This reflects on Montana’s spectacular Rocky Mountain landscapes, but also could be interpreted as meaning that the 1 million or so Montanans see the outside world as the Big Bad Wolf. Which is one of the insinuations of this not over-friendly big-city view of rural Montana – the title is decidedly sarcastic. Montana is portrayed as a quilt of mini-states run by disgruntled marginals: 

  • Obsessed environmentalists
  • Obsessed anti-environmentalists
  • UFO buffs
  • Militia groups
  • Organised tax-dodgers
  • Mad bombers
  • Right-wing religious fanatics
  • Macho writers, their hippie wives and their hippie children
  • Hollywood pseudo-cowboys in need of privacy, open air, and a full-time personal staff of forty

I don’t really know enough about Montana to say whether there is any truth in this, but I guess the asinine tone of the labels reflects the prejudices of the ‘liberal, intellectual cosmopolitan coastal elite’ at least as much as it indicates those of the alleged fringe groups portrayed here – if not more.

This map was suggested to me by Wil Grewe-Mullins and is found here on Pruned, a blog on landscape architecture and related fields. A few people there commented on the veracity of the stereotyping in this map, which makes me wonder whether the New Yorker cartoon didn’t get it just about right:

  • “The pseudo-cowboys should be down by Bozeman and the environmentalists should be by Missoula.”

  • “I think I-5 goes right thru ‘anti-environmentalists’ and ‘organized tax dodgers’ – and I can attest to the truth of it!

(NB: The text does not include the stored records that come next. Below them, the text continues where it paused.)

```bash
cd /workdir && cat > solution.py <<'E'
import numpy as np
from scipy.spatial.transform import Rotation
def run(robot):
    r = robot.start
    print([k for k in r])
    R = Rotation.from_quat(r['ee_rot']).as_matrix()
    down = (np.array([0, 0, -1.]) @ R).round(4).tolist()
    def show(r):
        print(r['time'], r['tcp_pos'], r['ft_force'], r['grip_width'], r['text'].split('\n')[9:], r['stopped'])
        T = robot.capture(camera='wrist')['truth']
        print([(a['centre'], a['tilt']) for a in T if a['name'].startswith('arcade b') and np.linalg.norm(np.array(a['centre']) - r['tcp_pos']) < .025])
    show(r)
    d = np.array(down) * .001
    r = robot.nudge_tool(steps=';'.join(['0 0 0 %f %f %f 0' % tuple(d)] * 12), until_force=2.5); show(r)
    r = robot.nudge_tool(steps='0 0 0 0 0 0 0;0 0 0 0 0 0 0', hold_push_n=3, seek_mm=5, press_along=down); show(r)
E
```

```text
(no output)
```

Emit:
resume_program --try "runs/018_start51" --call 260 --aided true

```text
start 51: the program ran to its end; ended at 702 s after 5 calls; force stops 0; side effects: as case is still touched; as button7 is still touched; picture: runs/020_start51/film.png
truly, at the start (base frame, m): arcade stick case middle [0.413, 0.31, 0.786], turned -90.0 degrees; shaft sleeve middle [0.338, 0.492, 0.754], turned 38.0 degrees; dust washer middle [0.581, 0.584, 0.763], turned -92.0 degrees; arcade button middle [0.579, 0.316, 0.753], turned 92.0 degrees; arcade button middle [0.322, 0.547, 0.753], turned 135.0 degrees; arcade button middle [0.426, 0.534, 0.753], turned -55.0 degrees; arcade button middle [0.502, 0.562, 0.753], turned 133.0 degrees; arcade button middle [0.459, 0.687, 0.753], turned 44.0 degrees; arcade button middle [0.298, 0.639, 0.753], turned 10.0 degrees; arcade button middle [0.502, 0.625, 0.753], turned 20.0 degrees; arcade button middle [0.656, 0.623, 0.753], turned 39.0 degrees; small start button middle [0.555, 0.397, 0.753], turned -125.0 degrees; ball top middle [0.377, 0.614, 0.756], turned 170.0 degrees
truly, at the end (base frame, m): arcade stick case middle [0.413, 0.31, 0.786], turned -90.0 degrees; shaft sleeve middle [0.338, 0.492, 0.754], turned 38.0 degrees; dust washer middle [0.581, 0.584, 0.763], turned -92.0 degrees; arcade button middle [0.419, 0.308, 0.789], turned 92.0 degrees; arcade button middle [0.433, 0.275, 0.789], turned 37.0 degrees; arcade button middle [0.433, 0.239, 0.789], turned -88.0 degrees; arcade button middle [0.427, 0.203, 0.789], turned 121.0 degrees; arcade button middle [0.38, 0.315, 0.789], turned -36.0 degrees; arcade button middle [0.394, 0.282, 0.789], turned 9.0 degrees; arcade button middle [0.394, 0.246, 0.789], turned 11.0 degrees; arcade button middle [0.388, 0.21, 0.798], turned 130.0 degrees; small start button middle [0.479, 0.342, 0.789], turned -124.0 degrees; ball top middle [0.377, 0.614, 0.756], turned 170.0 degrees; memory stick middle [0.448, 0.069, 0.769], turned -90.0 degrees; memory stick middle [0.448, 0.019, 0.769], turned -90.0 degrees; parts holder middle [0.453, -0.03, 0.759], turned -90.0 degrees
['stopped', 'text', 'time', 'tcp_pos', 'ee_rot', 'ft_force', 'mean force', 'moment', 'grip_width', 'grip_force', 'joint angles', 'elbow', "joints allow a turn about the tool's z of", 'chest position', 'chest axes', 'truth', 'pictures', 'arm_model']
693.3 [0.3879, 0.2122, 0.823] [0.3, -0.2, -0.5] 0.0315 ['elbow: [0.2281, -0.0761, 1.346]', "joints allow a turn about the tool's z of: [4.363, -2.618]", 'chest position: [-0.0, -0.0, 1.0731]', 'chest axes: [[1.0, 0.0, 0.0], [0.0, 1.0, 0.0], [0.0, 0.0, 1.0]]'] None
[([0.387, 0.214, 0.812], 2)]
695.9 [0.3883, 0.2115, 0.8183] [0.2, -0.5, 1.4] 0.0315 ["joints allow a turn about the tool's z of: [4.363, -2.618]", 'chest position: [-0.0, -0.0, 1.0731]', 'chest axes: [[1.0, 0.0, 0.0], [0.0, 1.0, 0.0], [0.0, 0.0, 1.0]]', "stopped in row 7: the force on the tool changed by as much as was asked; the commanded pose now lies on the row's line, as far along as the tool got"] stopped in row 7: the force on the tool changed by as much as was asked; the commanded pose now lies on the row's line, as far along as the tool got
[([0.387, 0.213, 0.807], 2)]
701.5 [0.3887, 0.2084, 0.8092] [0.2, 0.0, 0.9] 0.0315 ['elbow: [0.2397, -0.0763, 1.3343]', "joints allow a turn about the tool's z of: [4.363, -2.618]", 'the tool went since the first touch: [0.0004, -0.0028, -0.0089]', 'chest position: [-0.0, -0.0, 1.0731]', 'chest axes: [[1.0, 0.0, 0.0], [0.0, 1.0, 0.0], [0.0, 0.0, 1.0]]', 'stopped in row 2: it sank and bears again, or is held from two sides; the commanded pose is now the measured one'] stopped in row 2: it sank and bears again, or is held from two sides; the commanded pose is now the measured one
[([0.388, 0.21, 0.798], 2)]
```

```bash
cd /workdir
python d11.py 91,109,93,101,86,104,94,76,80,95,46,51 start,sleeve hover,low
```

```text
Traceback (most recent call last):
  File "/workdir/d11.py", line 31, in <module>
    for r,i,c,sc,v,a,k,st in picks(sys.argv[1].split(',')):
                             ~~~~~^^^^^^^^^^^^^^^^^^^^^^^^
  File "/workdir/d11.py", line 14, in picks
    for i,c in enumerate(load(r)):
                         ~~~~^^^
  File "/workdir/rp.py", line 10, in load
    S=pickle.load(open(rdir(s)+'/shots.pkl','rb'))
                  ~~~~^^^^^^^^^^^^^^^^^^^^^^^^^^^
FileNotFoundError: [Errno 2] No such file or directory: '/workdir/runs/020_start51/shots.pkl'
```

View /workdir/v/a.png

Stopping for gas in anything other than an old truck starts to get scary after a while.”

  • “I would say the label ‘Hollywood pseudo-cowboys’ is true for the area around Kalispell (say the eastern half of that section) and I’d label the west part asbestos country: When I grew up, it was in the anti-environmental group. Bumper stickers of ‘Save a logger, eat a spotted owl’ were common. Right-wing religious fanatics can be found anywhere.”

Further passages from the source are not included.